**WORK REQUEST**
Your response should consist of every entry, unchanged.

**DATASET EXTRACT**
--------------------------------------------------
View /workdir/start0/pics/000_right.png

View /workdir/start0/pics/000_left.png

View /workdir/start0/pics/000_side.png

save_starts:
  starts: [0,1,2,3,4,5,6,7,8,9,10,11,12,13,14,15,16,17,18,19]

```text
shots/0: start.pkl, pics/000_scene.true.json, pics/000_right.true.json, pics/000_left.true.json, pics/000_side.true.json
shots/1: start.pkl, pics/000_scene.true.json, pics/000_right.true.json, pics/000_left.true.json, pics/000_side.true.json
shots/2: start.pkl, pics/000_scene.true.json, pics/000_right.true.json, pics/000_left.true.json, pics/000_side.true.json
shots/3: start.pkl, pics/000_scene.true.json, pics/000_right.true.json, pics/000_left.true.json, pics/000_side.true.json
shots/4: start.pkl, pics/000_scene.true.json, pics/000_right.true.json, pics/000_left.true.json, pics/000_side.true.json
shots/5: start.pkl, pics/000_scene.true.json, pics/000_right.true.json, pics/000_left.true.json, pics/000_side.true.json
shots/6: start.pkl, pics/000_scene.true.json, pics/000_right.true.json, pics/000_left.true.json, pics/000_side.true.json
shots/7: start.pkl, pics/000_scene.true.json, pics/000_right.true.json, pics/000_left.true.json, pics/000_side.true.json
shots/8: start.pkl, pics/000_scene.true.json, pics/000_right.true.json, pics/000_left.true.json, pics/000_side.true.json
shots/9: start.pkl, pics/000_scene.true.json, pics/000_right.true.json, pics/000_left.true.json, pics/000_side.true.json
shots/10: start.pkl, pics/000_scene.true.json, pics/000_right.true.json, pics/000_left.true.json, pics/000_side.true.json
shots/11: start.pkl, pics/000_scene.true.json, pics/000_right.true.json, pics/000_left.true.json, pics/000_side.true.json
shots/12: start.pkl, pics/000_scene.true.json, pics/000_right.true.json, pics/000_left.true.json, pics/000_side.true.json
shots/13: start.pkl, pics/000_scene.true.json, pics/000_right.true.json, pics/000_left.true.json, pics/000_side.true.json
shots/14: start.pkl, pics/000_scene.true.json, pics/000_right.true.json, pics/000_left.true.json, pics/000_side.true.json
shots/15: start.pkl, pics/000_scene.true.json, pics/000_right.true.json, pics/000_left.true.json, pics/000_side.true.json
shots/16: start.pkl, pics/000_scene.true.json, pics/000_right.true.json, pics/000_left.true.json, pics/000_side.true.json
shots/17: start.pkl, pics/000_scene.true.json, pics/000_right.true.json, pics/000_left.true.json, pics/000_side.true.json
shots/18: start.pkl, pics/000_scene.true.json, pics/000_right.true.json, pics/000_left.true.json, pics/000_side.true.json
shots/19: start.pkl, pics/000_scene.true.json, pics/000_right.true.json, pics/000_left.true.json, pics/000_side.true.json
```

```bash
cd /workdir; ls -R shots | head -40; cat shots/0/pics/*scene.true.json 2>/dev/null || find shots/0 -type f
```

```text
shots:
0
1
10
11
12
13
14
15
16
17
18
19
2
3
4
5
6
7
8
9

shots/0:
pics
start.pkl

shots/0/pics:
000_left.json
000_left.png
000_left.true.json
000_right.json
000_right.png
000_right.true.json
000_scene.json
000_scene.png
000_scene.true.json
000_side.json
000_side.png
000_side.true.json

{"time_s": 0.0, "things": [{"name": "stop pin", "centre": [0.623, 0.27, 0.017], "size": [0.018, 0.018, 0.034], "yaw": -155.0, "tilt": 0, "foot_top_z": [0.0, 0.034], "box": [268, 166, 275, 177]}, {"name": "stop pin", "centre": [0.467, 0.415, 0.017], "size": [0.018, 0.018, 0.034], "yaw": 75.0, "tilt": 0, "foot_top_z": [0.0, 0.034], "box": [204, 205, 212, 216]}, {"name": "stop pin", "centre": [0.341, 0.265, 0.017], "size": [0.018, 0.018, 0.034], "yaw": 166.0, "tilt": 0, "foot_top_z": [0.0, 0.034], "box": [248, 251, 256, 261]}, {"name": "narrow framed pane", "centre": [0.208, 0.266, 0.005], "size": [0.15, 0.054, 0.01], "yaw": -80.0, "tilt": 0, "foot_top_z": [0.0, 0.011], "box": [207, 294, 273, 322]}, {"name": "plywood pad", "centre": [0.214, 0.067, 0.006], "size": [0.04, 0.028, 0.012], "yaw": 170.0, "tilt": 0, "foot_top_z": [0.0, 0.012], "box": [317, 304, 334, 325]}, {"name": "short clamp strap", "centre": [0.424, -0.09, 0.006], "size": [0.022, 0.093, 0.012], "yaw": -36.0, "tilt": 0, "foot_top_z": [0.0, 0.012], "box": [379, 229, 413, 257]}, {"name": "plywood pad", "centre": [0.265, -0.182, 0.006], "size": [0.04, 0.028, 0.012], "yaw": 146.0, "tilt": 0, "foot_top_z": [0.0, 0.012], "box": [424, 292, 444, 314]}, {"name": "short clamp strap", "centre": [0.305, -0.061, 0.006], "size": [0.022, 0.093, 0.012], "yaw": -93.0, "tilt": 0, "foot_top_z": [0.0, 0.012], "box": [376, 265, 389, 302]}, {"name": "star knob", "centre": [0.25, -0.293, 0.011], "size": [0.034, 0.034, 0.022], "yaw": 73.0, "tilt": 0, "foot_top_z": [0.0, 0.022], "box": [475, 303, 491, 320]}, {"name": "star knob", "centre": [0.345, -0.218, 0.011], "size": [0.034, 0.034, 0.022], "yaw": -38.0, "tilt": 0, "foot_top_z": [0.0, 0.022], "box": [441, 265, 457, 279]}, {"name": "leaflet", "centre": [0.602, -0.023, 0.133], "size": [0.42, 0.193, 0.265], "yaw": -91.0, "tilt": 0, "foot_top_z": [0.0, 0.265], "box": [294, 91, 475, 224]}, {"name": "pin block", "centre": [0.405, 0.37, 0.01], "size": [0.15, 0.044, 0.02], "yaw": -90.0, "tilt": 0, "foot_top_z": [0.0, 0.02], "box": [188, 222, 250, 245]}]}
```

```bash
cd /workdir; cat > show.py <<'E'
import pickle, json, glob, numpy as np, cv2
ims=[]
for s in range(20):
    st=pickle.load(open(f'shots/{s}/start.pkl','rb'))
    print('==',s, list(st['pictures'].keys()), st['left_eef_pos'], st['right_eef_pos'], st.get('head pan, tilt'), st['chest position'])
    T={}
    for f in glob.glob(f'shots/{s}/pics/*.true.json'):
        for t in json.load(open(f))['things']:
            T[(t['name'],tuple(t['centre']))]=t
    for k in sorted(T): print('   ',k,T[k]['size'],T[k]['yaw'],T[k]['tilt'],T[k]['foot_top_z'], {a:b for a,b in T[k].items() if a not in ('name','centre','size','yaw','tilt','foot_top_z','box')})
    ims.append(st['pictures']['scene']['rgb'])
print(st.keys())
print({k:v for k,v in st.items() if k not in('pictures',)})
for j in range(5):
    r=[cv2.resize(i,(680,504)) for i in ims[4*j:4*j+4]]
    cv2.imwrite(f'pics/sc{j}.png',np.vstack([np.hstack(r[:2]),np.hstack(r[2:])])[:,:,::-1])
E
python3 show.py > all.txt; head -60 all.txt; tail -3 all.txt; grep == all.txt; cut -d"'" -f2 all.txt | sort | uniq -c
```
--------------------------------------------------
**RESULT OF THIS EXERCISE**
View /workdir/start0/pics/000_right.png

View /workdir/start0/pics/000_left.png

View /workdir/start0/pics/000_side.png

save_starts:
  starts: [0,1,2,3,4,5,6,7,8,9,10,11,12,13,14,15,16,17,18,19]

```text
shots/0: start.pkl, pics/000_scene.true.json, pics/000_right.true.json, pics/000_left.true.json, pics/000_side.true.json
shots/1: start.pkl, pics/000_scene.true.json, pics/000_right.true.json, pics/000_left.true.json, pics/000_side.true.json
shots/2: start.pkl, pics/000_scene.true.json, pics/000_right.true.json, pics/000_left.true.json, pics/000_side.true.json
shots/3: start.pkl, pics/000_scene.true.json, pics/000_right.true.json, pics/000_left.true.json, pics/000_side.true.json
shots/4: start.pkl, pics/000_scene.true.json, pics/000_right.true.json, pics/000_left.true.json, pics/000_side.true.json
shots/5: start.pkl, pics/000_scene.true.json, pics/000_right.true.json, pics/000_left.true.json, pics/000_side.true.json
shots/6: start.pkl, pics/000_scene.true.json, pics/000_right.true.json, pics/000_left.true.json, pics/000_side.true.json
shots/7: start.pkl, pics/000_scene.true.json, pics/000_right.true.json, pics/000_left.true.json, pics/000_side.true.json
shots/8: start.pkl, pics/000_scene.true.json, pics/000_right.true.json, pics/000_left.true.json, pics/000_side.true.json
shots/9: start.pkl, pics/000_scene.true.json, pics/000_right.true.json, pics/000_left.true.json, pics/000_side.true.json
shots/10: start.pkl, pics/000_scene.true.json, pics/000_right.true.json, pics/000_left.true.json, pics/000_side.true.json
shots/11: start.pkl, pics/000_scene.true.json, pics/000_right.true.json, pics/000_left.true.json, pics/000_side.true.json
shots/12: start.pkl, pics/000_scene.true.json, pics/000_right.true.json, pics/000_left.true.json, pics/000_side.true.json
shots/13: start.pkl, pics/000_scene.true.json, pics/000_right.true.json, pics/000_left.true.json, pics/000_side.true.json
shots/14: start.pkl, pics/000_scene.true.json, pics/000_right.true.json, pics/000_left.true.json, pics/000_side.true.json
shots/15: start.pkl, pics/000_scene.true.json, pics/000_right.true.json, pics/000_left.true.json, pics/000_side.true.json
shots/16: start.pkl, pics/000_scene.true.json, pics/000_right.true.json, pics/000_left.true.json, pics/000_side.true.json
shots/17: start.pkl, pics/000_scene.true.json, pics/000_right.true.json, pics/000_left.true.json, pics/000_side.true.json
shots/18: start.pkl, pics/000_scene.true.json, pics/000_right.true.json, pics/000_left.true.json, pics/000_side.true.json
shots/19: start.pkl, pics/000_scene.true.json, pics/000_right.true.json, pics/000_left.true.json, pics/000_side.true.json
```

```bash
cd /workdir; ls -R shots | head -40; cat shots/0/pics/*scene.true.json 2>/dev/null || find shots/0 -type f
```

```text
shots:
0
1
10
11
12
13
14
15
16
17
18
19
2
3
4
5
6
7
8
9

shots/0:
pics
start.pkl

shots/0/pics:
000_left.json
000_left.png
000_left.true.json
000_right.json
000_right.png
000_right.true.json
000_scene.json
000_scene.png
000_scene.true.json
000_side.json
000_side.png
000_side.true.json

{"time_s": 0.0, "things": [{"name": "stop pin", "centre": [0.623, 0.27, 0.017], "size": [0.018, 0.018, 0.034], "yaw": -155.0, "tilt": 0, "foot_top_z": [0.0, 0.034], "box": [268, 166, 275, 177]}, {"name": "stop pin", "centre": [0.467, 0.415, 0.017], "size": [0.018, 0.018, 0.034], "yaw": 75.0, "tilt": 0, "foot_top_z": [0.0, 0.034], "box": [204, 205, 212, 216]}, {"name": "stop pin", "centre": [0.341, 0.265, 0.017], "size": [0.018, 0.018, 0.034], "yaw": 166.0, "tilt": 0, "foot_top_z": [0.0, 0.034], "box": [248, 251, 256, 261]}, {"name": "narrow framed pane", "centre": [0.208, 0.266, 0.005], "size": [0.15, 0.054, 0.01], "yaw": -80.0, "tilt": 0, "foot_top_z": [0.0, 0.011], "box": [207, 294, 273, 322]}, {"name": "plywood pad", "centre": [0.214, 0.067, 0.006], "size": [0.04, 0.028, 0.012], "yaw": 170.0, "tilt": 0, "foot_top_z": [0.0, 0.012], "box": [317, 304, 334, 325]}, {"name": "short clamp strap", "centre": [0.424, -0.09, 0.006], "size": [0.022, 0.093, 0.012], "yaw": -36.0, "tilt": 0, "foot_top_z": [0.0, 0.012], "box": [379, 229, 413, 257]}, {"name": "plywood pad", "centre": [0.265, -0.182, 0.006], "size": [0.04, 0.028, 0.012], "yaw": 146.0, "tilt": 0, "foot_top_z": [0.0, 0.012], "box": [424, 292, 444, 314]}, {"name": "short clamp strap", "centre": [0.305, -0.061, 0.006], "size": [0.022, 0.093, 0.012], "yaw": -93.0, "tilt": 0, "foot_top_z": [0.0, 0.012], "box": [376, 265, 389, 302]}, {"name": "star knob", "centre": [0.25, -0.293, 0.011], "size": [0.034, 0.034, 0.022], "yaw": 73.0, "tilt": 0, "foot_top_z": [0.0, 0.022], "box": [475, 303, 491, 320]}, {"name": "star knob", "centre": [0.345, -0.218, 0.011], "size": [0.034, 0.034, 0.022], "yaw": -38.0, "tilt": 0, "foot_top_z": [0.0, 0.022], "box": [441, 265, 457, 279]}, {"name": "leaflet", "centre": [0.602, -0.023, 0.133], "size": [0.42, 0.193, 0.265], "yaw": -91.0, "tilt": 0, "foot_top_z": [0.0, 0.265], "box": [294, 91, 475, 224]}, {"name": "pin block", "centre": [0.405, 0.37, 0.01], "size": [0.15, 0.044, 0.02], "yaw": -90.0, "tilt": 0, "foot_top_z": [0.0, 0.02], "box": [188, 222, 250, 245]}]}
```

```bash
cd /workdir; cat > show.py <<'E'
import pickle, json, glob, numpy as np, cv2
ims=[]
for s in range(20):
    st=pickle.load(open(f'shots/{s}/start.pkl','rb'))
    print('==',s, list(st['pictures'].keys()), st['left_eef_pos'], st['right_eef_pos'], st.get('head pan, tilt'), st['chest position'])
    T={}
    for f in glob.glob(f'shots/{s}/pics/*.true.json'):
        for t in json.load(open(f))['things']:
            T[(t['name'],tuple(t['centre']))]=t
    for k in sorted(T): print('   ',k,T[k]['size'],T[k]['yaw'],T[k]['tilt'],T[k]['foot_top_z'], {a:b for a,b in T[k].items() if a not in ('name','centre','size','yaw','tilt','foot_top_z','box')})
    ims.append(st['pictures']['scene']['rgb'])
print(st.keys())
print({k:v for k,v in st.items() if k not in('pictures',)})
for j in range(5):
    r=[cv2.resize(i,(680,504)) for i in ims[4*j:4*j+4]]
    cv2.imwrite(f'pics/sc{j}.png',np.vstack([np.hstack(r[:2]),np.hstack(r[2:])])[:,:,::-1])
E
python3 show.py > all.txt; head -60 all.txt; tail -3 all.txt; grep == all.txt; cut -d"'" -f2 all.txt | sort | uniq -c
```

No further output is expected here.